As Ryanair suspends CEE flight routes, Aeroexpress mulls new servicesReading Time: 2 minutes
Ryanair CEO Michael O’Leary said his budget airline has no plans to withdraw from Hungary but will cease some services in the winter months in response to the government’s “idiotic” windfall tax on airlines, at a press conference in the Hungarian capital of Budapest on Tuesday.
The move will reduce Ryanair’s annual Hungarian passenger traffic from 4.5 million to 4 million, O’Leary said. The Irish airline had previously planned to raise its traffic to 5 million in 2023.
According to Hungarian conservative outlet Mandiner, three Central and Eastern Europe (CEE) services will be suspended: between Budapest and Riga in Latvia, Krakow in Poland, and Kaunas in Lithuania.

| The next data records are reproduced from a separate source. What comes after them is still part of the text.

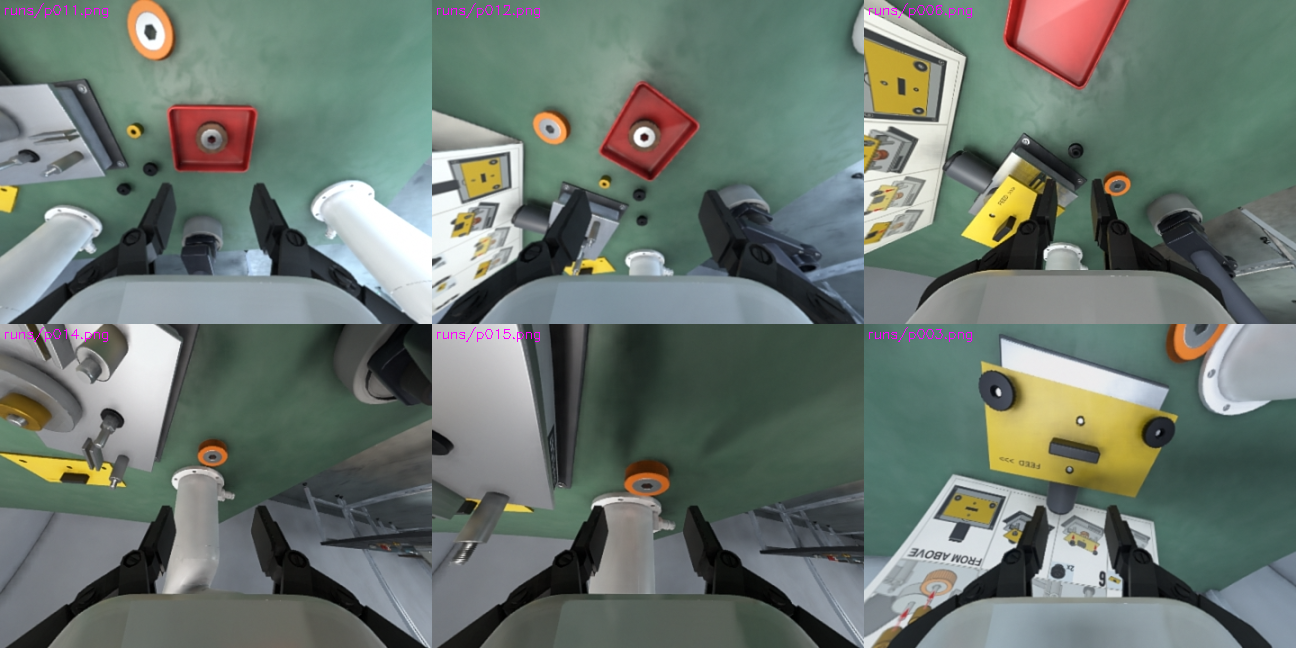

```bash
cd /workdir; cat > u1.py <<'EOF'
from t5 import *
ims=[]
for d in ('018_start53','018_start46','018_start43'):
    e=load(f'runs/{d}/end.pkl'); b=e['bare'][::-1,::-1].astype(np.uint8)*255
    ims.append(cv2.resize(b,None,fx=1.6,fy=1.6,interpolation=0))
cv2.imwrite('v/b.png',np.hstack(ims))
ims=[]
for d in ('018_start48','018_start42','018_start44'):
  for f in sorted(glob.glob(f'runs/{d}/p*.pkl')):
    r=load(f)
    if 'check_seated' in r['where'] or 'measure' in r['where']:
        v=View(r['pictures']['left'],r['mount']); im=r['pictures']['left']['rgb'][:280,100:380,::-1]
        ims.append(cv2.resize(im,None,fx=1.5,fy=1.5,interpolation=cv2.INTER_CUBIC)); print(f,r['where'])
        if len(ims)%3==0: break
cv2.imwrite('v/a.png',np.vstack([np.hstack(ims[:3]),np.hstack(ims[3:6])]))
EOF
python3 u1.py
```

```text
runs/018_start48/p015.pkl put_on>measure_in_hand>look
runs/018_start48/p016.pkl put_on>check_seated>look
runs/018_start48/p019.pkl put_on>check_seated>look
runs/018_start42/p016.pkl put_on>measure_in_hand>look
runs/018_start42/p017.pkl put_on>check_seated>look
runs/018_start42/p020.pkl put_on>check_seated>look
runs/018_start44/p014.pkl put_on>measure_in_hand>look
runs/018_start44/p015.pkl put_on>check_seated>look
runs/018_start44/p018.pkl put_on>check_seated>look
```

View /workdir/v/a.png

Other services to be pulled will be those connecting Budapest with Cologne, Turin, Bordeaux, Lappeenranta and Bournemouth, Mandiner added. Ryanair will reportedly also run fewer flights to Amman, Bristol, Prague, Pisa, Sofia and Warsaw.
The Hungarian authorities last month slapped a HUF 300mn fine on Ryanair for “unfair commercial practices, that misled consumers” after the airline announced that it would pass on windfall tax costs to its customers.
The combative Irish entrepreneur has compared the windfall tax to “highway robbery”, and vowed to challenge the decision, saying Ryanair expects to lose the legal case in Hungary, but to win the appeal at the EU’s supreme court, the European Court of Justice.
Aeroexpress trialling Romania-Hungary flights
Meanwhile a new airline brand is connecting CEE cities not served since Hungary’s flag carrier Malev ceased operations in February 2012, in cooperation with Debrecen airport, which is majority owned by the Hungarian Foreign Ministry.
Aeroexpress Regional is an offshoot of a company that has been operating in Finland for more than 30 years. The airline will use 30-passenger Embraer 120 ERs, acquired from the fleet of Air France Regional.
The start-up launched flights at the beginning of September between Budapest and Romania’s second largest city Cluj-Napoca, and from Hungary’s second city Debrecen to Cluj-Napoca and Targu Mures. They operate on Monday, Wednesday and Friday, for EUR 30-90.
The Cluj Napoca-Budapest service is a one-day return trip, offering possibilities for business travellers. The Cluj Napoca-Budapest route appears popular: Romania’s Air Connect is also planning to launch a service from mid-October.
Aeroexpress Regional co-owner Daniel Somogyi-Toth told local media that Debrecen airport had won a flight development tender to support the project, and passenger feedback will be assessed during the two-month introductory period.
What happens after the end of October depends on the passengers and the Hungarian government, Somogyi-Toth said, adding that three domestic flights per day is a target.
Other possible routes, Somogyi-Toth added, could serve Krakow, Salzburg, Vienna and the soon-to-be-completed airport in Brasov.